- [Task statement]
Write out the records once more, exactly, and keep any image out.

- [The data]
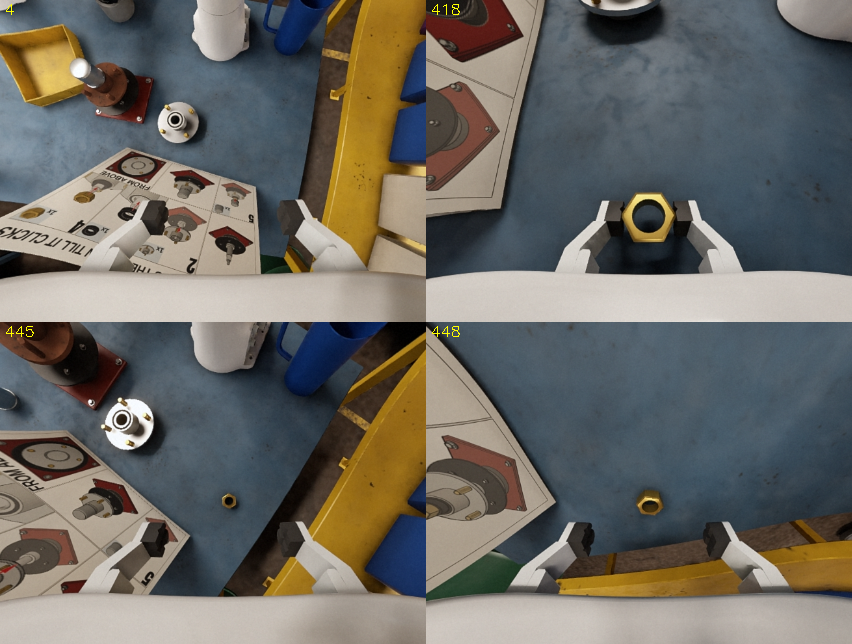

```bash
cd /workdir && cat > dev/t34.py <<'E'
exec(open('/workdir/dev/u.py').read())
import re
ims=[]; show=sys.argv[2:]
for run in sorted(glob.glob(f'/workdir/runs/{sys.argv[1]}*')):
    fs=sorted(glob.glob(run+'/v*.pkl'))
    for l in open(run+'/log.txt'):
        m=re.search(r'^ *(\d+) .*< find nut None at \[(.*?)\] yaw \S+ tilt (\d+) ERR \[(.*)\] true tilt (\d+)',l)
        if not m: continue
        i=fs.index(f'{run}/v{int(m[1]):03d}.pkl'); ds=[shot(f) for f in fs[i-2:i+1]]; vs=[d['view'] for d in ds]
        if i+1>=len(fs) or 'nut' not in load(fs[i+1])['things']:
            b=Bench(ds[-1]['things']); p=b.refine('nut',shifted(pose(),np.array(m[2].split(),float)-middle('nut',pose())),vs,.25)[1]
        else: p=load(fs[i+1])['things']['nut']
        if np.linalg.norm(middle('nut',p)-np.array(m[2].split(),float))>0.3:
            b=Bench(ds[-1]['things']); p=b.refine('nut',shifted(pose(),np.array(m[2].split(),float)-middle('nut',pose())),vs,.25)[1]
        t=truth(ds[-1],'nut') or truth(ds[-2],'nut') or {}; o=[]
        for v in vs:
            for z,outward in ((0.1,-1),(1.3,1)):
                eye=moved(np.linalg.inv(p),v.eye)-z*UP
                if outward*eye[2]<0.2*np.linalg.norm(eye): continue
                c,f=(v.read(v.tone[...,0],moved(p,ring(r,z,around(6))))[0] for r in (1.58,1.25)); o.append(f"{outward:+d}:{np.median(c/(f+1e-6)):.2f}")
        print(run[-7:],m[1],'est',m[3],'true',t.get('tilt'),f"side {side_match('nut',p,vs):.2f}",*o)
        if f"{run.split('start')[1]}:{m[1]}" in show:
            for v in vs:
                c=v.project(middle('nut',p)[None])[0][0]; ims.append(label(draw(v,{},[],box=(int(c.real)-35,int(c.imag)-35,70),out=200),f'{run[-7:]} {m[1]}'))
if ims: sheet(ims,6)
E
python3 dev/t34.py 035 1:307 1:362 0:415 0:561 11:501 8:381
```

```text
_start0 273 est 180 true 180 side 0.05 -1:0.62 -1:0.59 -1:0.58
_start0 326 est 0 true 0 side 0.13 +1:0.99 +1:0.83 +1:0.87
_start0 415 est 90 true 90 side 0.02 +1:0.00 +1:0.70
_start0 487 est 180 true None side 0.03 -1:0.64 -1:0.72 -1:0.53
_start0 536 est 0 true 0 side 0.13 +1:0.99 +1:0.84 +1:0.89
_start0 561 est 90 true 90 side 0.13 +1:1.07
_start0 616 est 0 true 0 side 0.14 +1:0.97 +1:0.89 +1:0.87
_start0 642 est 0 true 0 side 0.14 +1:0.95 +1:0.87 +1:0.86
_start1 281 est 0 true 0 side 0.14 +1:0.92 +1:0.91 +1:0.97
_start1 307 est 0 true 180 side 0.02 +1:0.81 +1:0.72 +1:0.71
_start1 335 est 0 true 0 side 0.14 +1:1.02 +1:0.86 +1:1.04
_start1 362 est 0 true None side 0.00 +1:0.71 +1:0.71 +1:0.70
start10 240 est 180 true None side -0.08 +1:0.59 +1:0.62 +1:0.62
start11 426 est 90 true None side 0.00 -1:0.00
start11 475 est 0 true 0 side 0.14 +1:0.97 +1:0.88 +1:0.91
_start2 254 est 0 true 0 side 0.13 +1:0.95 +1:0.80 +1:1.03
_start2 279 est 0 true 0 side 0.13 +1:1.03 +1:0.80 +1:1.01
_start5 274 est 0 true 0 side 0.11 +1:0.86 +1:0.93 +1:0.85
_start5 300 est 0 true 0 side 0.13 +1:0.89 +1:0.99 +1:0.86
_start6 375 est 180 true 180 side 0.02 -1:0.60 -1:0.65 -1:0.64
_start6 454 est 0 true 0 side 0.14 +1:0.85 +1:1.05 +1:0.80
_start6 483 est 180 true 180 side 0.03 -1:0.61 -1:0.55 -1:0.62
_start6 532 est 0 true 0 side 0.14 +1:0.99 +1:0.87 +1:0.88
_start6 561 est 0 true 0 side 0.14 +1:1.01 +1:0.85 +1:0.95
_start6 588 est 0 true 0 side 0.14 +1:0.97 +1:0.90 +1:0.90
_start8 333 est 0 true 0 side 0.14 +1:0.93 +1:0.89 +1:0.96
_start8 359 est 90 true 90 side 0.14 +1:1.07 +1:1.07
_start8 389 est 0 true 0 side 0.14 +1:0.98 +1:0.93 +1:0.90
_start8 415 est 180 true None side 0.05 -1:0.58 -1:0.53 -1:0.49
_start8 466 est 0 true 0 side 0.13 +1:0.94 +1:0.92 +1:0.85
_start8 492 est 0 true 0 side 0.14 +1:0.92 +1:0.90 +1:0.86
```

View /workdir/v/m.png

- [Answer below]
```bash
cd /workdir && cat > dev/t34.py <<'E'
exec(open('/workdir/dev/u.py').read())
import re
ims=[]; show=sys.argv[2:]
for run in sorted(glob.glob(f'/workdir/runs/{sys.argv[1]}*')):
    fs=sorted(glob.glob(run+'/v*.pkl'))
    for l in open(run+'/log.txt'):
        m=re.search(r'^ *(\d+) .*< find nut None at \[(.*?)\] yaw \S+ tilt (\d+) ERR \[(.*)\] true tilt (\d+)',l)
        if not m: continue
        i=fs.index(f'{run}/v{int(m[1]):03d}.pkl'); ds=[shot(f) for f in fs[i-2:i+1]]; vs=[d['view'] for d in ds]
        if i+1>=len(fs) or 'nut' not in load(fs[i+1])['things']:
            b=Bench(ds[-1]['things']); p=b.refine('nut',shifted(pose(),np.array(m[2].split(),float)-middle('nut',pose())),vs,.25)[1]
        else: p=load(fs[i+1])['things']['nut']
        if np.linalg.norm(middle('nut',p)-np.array(m[2].split(),float))>0.3:
            b=Bench(ds[-1]['things']); p=b.refine('nut',shifted(pose(),np.array(m[2].split(),float)-middle('nut',pose())),vs,.25)[1]
        t=truth(ds[-1],'nut') or truth(ds[-2],'nut') or {}; o=[]
        for v in vs:
            for z,outward in ((0.1,-1),(1.3,1)):
                eye=moved(np.linalg.inv(p),v.eye)-z*UP
                if outward*eye[2]<0.2*np.linalg.norm(eye): continue
                c,f=(v.read(v.tone[...,0],moved(p,ring(r,z,around(6))))[0] for r in (1.58,1.25)); o.append(f"{outward:+d}:{np.median(c/(f+1e-6)):.2f}")
        print(run[-7:],m[1],'est',m[3],'true',t.get('tilt'),f"side {side_match('nut',p,vs):.2f}",*o)
        if f"{run.split('start')[1]}:{m[1]}" in show:
            for v in vs:
                c=v.project(middle('nut',p)[None])[0][0]; ims.append(label(draw(v,{},[],box=(int(c.real)-35,int(c.imag)-35,70),out=200),f'{run[-7:]} {m[1]}'))
if ims: sheet(ims,6)
E
python3 dev/t34.py 035 1:307 1:362 0:415 0:561 11:501 8:381
```

```text
_start0 273 est 180 true 180 side 0.05 -1:0.62 -1:0.59 -1:0.58
_start0 326 est 0 true 0 side 0.13 +1:0.99 +1:0.83 +1:0.87
_start0 415 est 90 true 90 side 0.02 +1:0.00 +1:0.70
_start0 487 est 180 true None side 0.03 -1:0.64 -1:0.72 -1:0.53
_start0 536 est 0 true 0 side 0.13 +1:0.99 +1:0.84 +1:0.89
_start0 561 est 90 true 90 side 0.13 +1:1.07
_start0 616 est 0 true 0 side 0.14 +1:0.97 +1:0.89 +1:0.87
_start0 642 est 0 true 0 side 0.14 +1:0.95 +1:0.87 +1:0.86
_start1 281 est 0 true 0 side 0.14 +1:0.92 +1:0.91 +1:0.97
_start1 307 est 0 true 180 side 0.02 +1:0.81 +1:0.72 +1:0.71
_start1 335 est 0 true 0 side 0.14 +1:1.02 +1:0.86 +1:1.04
_start1 362 est 0 true None side 0.00 +1:0.71 +1:0.71 +1:0.70
start10 240 est 180 true None side -0.08 +1:0.59 +1:0.62 +1:0.62
start11 426 est 90 true None side 0.00 -1:0.00
start11 475 est 0 true 0 side 0.14 +1:0.97 +1:0.88 +1:0.91
_start2 254 est 0 true 0 side 0.13 +1:0.95 +1:0.80 +1:1.03
_start2 279 est 0 true 0 side 0.13 +1:1.03 +1:0.80 +1:1.01
_start5 274 est 0 true 0 side 0.11 +1:0.86 +1:0.93 +1:0.85
_start5 300 est 0 true 0 side 0.13 +1:0.89 +1:0.99 +1:0.86
_start6 375 est 180 true 180 side 0.02 -1:0.60 -1:0.65 -1:0.64
_start6 454 est 0 true 0 side 0.14 +1:0.85 +1:1.05 +1:0.80
_start6 483 est 180 true 180 side 0.03 -1:0.61 -1:0.55 -1:0.62
_start6 532 est 0 true 0 side 0.14 +1:0.99 +1:0.87 +1:0.88
_start6 561 est 0 true 0 side 0.14 +1:1.01 +1:0.85 +1:0.95
_start6 588 est 0 true 0 side 0.14 +1:0.97 +1:0.90 +1:0.90
_start8 333 est 0 true 0 side 0.14 +1:0.93 +1:0.89 +1:0.96
_start8 359 est 90 true 90 side 0.14 +1:1.07 +1:1.07
_start8 389 est 0 true 0 side 0.14 +1:0.98 +1:0.93 +1:0.90
_start8 415 est 180 true None side 0.05 -1:0.58 -1:0.53 -1:0.49
_start8 466 est 0 true 0 side 0.13 +1:0.94 +1:0.92 +1:0.85
_start8 492 est 0 true 0 side 0.14 +1:0.92 +1:0.90 +1:0.86
```

View /workdir/v/m.png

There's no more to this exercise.